Казалось, эта бурная вспышка сорвала оковы с чего-то таившегося в девушке, и оно настоятельно стало пробивать себе дорогу. Она стояла, словно приготовившись к бою, ее лицо, до тех пор бледное, разрумянилось, а глаза сверкали одухотворенной надеждой и упорством юности, борющейся за свое счастье и будущее, тем упорством, которое часто заставляет человека дорого поплатиться в жизни, но вместе с тем является прекраснейшей, самой священной прерогативой юности, так как оно на все осмеливается и на все надеется.
Госпожа Альмерс слушала речь Паулы так, словно пред ней говорили на чужом для нее языке; подобных вещей она прямо-таки не понимала. Но неужели она могла бы отказаться от задуманного и долго подготовляемого плана?
Это случилось бы с нею впервые в жизни, и она, конечно, не могла допустить этого.
– Паула, ты забываешься! – резко произнесла она, и этот тон, словно дыхание ледяного ветра, налетел на бурную вспышку молодой девушки. – Теперь я вижу, под каким влиянием выросла ты.

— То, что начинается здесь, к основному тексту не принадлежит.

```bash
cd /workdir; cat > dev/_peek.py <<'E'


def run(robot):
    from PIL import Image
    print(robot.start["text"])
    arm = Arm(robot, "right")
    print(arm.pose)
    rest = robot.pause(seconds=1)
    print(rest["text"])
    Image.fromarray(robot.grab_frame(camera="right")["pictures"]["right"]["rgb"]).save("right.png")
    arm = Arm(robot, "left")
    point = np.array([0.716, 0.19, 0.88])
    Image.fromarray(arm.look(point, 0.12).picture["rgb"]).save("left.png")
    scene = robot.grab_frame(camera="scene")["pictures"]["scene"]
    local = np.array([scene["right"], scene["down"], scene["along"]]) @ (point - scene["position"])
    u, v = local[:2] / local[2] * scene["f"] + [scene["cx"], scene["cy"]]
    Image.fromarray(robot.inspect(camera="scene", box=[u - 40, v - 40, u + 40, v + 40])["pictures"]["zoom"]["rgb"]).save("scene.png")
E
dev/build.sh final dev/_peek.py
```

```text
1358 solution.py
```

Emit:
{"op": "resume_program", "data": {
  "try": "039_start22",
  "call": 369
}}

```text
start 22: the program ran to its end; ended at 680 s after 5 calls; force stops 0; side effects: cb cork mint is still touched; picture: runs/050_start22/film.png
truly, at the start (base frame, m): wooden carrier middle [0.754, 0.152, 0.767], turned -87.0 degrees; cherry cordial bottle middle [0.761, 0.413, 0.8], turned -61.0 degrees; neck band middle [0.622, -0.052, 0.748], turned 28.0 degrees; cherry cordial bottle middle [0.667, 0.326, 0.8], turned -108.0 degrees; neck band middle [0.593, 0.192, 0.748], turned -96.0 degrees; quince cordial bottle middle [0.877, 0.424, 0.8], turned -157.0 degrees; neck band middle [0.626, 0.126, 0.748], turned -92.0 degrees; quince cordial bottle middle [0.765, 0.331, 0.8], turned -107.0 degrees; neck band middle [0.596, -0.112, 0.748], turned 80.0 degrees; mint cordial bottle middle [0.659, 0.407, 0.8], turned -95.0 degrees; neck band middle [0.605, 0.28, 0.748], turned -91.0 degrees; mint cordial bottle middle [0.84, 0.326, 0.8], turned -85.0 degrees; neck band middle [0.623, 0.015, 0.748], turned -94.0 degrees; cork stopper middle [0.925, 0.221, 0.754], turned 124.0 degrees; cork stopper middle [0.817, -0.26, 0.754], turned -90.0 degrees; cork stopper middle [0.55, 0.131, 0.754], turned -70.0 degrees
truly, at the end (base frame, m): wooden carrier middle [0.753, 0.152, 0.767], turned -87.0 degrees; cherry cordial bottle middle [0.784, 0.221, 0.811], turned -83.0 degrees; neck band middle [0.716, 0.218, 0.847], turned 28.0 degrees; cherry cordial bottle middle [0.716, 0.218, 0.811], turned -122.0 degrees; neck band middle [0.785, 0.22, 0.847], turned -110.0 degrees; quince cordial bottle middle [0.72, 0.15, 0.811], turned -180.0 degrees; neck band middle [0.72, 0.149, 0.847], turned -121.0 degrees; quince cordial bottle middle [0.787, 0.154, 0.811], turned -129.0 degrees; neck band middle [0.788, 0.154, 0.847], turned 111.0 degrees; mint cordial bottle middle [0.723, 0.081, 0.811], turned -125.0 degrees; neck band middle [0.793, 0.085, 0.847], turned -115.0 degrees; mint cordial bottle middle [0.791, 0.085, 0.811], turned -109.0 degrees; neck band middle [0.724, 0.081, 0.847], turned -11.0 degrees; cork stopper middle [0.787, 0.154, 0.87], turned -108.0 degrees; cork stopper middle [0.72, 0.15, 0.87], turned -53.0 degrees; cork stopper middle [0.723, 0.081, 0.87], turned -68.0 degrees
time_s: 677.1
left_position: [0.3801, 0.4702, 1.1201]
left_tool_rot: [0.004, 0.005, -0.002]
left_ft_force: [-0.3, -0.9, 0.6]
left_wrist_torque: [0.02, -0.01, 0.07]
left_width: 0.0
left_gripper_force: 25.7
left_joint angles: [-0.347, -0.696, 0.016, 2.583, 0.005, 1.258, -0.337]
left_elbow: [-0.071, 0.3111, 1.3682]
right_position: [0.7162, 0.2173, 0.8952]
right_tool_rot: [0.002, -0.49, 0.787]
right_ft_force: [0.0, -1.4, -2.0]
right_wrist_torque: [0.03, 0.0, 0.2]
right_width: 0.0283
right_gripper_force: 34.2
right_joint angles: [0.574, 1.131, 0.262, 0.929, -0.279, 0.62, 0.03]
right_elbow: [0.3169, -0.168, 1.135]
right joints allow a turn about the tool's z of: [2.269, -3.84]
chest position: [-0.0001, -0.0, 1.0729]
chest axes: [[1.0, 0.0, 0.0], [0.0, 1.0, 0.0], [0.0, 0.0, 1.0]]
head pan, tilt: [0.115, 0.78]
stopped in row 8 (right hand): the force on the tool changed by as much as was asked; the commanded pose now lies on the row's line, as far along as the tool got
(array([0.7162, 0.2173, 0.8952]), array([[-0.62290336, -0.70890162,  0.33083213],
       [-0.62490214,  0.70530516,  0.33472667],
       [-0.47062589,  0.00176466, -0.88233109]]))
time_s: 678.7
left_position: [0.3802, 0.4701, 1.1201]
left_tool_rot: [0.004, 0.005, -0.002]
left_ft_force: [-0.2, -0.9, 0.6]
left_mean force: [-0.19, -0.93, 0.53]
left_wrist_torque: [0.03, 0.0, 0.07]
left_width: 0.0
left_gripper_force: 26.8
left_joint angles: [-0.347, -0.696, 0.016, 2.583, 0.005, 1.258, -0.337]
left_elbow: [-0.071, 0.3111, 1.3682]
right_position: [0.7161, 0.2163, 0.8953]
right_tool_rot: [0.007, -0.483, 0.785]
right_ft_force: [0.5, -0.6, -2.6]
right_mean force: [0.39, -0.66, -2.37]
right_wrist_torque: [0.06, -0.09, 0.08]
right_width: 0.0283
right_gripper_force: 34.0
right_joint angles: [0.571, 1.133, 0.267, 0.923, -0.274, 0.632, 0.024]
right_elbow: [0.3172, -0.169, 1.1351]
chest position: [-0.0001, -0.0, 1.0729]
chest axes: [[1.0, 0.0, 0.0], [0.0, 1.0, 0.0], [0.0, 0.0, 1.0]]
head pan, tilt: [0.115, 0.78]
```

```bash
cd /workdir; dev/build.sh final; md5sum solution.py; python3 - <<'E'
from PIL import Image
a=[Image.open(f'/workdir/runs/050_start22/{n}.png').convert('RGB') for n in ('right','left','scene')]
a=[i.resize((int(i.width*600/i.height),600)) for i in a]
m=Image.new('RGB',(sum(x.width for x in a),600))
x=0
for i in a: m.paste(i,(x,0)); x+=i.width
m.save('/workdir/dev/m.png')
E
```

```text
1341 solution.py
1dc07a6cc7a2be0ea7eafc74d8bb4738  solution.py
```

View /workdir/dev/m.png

Если бы я не хотела считаться с этим, то просто-напросто уже теперь предоставила бы тебя той судьбе, которую ты сама хочешь уготовить себе, а именно – тяжелой борьбе с жизнью, от которой погибли твои родители. Но в тебе именно сказывается более воспитание, нежели самоослепление. Мы еще две недели пробудем здесь; все это время в твоем распоряжении, и ты можешь еще все обдумать. Конечно, я не буду принуждать тебя, но вовсе не расположена покровительствовать неблагодарности и открытому возмущению. Если ты останешься при своем „нет“, то, само собой разумеется, мы должны будем расстаться – ни я, ни Ульрих не можем допустить такое оскорбление. Я еще раз предоставляю тебе обдумать все; надеюсь, ты изберешь благоразумие и опомнишься.
С этими словами она вышла из комнаты.
Паула осталась одна, или думала, по крайней мере, что она одна, и, прижав обе руки к груди, глубоко перевела дух. Она и не предполагала, что Ульрих, стоявший в передней, не сводил своего взгляда с нее, стоящей в красных лучах вечернего солнца, с темными глазами, затуманенными слезами, но с выражением упорной энергии в обычно мягких чертах лица. Ульрих почувствовал в этот момент, насколько он низко ставил в своем мнении эту девушку, и осознал, что именно он потерял, даже не владея.